Brace Yourself for This Stunning $109-Million-Dollar Moment in Corruption

Tuesday, July 28, 2020

I have to thank a good, solid Trump appointee, Andrew Lelling, the U.S. Attorney for the District of Massachusetts, and Lelling's colleagues in the federal government, for getting to the bottom of a mystery that had long gnawed on my mind.

For me, the story began when I, like most Americans passing the 65th anniversary of their births, signed up for Medicare.  This was, alas, a while back in time.

Even if you still have private health coverage at 65, as I did, and even if you intend to keep private coverage, as I did, you have to enroll in Medicare at 65 to retain the privilege of partaking later in the program.

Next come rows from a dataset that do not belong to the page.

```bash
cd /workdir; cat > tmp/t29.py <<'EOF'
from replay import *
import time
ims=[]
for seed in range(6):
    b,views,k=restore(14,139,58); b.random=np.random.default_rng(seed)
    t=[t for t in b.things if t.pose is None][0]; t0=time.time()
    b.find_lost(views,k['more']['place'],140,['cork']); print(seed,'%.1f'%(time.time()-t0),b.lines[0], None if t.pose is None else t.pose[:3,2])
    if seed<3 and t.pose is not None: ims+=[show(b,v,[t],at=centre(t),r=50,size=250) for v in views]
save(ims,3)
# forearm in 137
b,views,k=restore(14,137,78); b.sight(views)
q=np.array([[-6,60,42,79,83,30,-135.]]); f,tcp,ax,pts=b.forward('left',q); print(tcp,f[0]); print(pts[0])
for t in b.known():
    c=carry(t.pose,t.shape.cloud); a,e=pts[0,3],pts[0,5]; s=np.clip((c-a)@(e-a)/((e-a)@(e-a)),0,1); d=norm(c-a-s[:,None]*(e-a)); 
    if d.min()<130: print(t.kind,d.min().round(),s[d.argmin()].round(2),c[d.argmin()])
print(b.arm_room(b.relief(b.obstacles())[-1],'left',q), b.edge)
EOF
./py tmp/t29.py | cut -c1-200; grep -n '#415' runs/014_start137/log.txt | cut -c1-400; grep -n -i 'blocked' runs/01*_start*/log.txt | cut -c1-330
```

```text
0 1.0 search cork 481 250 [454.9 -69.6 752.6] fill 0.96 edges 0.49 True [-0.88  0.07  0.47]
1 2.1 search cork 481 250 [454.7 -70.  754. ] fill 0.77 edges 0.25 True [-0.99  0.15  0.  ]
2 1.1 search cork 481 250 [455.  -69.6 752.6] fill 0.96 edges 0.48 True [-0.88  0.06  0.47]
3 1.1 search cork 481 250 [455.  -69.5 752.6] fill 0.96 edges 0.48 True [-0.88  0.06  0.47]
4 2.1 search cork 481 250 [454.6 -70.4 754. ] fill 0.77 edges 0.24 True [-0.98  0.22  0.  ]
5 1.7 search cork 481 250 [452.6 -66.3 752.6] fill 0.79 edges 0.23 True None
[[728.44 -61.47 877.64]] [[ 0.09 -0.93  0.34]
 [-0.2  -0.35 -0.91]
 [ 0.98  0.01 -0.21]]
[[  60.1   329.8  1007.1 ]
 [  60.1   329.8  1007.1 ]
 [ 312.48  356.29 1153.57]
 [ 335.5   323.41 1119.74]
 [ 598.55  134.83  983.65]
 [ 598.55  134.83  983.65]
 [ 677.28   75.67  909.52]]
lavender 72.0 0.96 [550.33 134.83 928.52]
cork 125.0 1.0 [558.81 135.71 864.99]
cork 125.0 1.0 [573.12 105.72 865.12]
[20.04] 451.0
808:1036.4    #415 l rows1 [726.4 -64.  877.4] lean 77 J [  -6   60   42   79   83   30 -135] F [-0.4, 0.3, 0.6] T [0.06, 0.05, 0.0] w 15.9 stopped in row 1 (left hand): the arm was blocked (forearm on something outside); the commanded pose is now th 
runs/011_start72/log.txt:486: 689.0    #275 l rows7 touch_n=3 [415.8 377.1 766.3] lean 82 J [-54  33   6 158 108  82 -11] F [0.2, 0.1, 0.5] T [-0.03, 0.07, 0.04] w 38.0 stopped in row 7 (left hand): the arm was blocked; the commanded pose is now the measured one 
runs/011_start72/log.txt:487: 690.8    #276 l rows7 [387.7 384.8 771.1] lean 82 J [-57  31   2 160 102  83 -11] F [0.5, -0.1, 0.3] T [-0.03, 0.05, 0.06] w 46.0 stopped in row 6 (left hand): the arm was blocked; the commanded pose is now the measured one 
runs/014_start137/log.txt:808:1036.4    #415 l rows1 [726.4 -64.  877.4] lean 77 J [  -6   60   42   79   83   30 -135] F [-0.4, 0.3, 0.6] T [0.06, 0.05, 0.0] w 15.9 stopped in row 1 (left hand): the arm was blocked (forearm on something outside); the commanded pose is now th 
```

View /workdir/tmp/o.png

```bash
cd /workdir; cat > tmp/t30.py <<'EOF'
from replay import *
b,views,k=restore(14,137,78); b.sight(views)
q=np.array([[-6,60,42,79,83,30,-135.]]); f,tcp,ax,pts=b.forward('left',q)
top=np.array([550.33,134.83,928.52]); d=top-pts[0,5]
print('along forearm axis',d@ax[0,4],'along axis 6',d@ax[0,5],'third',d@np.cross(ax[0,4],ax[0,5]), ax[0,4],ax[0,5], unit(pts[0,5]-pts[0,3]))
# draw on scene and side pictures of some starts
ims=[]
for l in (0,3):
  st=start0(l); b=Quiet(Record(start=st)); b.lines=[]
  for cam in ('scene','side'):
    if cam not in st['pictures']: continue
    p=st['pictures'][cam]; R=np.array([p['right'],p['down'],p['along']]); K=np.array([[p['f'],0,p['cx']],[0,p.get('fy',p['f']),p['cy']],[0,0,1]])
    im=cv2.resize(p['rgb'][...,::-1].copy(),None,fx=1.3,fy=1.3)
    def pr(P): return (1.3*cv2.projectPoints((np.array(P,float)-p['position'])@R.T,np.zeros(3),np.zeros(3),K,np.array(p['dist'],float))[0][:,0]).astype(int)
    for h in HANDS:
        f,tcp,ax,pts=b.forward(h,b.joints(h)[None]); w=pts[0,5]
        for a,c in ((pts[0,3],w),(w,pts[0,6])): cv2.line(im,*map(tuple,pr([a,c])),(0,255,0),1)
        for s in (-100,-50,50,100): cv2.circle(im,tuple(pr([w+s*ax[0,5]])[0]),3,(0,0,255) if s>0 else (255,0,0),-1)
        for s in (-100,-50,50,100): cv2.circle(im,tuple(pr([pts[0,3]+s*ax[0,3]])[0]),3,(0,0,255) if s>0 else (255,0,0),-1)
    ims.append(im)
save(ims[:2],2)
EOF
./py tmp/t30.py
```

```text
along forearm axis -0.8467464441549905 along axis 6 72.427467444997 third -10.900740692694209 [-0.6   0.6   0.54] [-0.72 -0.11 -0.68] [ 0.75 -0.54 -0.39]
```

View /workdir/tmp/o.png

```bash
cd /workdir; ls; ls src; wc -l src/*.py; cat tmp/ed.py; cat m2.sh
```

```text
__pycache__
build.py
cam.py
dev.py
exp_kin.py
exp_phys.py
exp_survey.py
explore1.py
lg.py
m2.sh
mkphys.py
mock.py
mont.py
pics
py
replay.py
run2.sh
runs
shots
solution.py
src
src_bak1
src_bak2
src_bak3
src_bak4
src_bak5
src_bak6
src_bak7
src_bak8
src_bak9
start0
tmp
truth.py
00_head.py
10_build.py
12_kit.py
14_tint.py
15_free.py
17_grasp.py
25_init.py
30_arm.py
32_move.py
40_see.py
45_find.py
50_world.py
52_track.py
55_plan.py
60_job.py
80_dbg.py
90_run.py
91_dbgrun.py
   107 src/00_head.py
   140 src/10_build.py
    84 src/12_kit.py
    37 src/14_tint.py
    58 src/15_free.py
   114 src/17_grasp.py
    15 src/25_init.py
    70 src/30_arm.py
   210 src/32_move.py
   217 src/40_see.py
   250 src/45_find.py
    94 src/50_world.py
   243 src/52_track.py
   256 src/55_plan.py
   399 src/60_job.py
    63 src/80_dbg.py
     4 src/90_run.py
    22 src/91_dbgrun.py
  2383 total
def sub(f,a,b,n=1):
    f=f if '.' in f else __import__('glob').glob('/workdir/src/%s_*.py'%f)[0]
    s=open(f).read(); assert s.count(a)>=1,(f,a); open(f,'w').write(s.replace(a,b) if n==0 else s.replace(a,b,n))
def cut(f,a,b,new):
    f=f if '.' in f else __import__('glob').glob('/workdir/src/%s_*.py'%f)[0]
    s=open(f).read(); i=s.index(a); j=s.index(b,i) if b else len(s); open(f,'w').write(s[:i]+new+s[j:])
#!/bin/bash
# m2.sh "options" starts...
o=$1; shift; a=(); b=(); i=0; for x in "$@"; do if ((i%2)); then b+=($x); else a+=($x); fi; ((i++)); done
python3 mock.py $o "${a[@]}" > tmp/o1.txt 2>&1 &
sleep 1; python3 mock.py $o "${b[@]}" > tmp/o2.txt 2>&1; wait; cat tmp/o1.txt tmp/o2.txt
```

Soon after entering Medicare's ranks, I started getting calls at home from an entity that did not identify itself and offered to assist me in obtaining orthopedic braces at no cost through Medicare.

The first time, I made the mistake of responding to a pre-recorded voice instructing me to, "Press 1 for important information on your Medicare coverage."  A live person, a woman who sounded as if she was in her twenties, immediately came on the line, rushed through a confusing introduction, and asked for the name of my physician.  I had recently seen my doctor.

My first reaction was, This person might be calling from my doctor's office, where several medicos were employed.  I asked her if she worked for my doctor but did not mention his name.  She said, "No, but we have your records and want to confirm a few things to get you on your way to obtaining braces that will help you in your everyday activities."

This sounded funny, not least because I did not have (then or subsequently) any muscular or skeletal problems that could be ameliorated by braces.  I said, "I would like to talk with my doctor first. Perhaps we could talk later?"  Before she could get out a response, I said good-bye and hung up.

I said it was a mistake to "Press 1" because I did not realize at that time that there are innumerable scam artists who prey upon older Americans through robocalls.  If you engage in this process simply by answering the phone, even for a moment or two, you will automatically be identified as a possible mark, a "live one," and that one call will trigger an endless number of follow-ups.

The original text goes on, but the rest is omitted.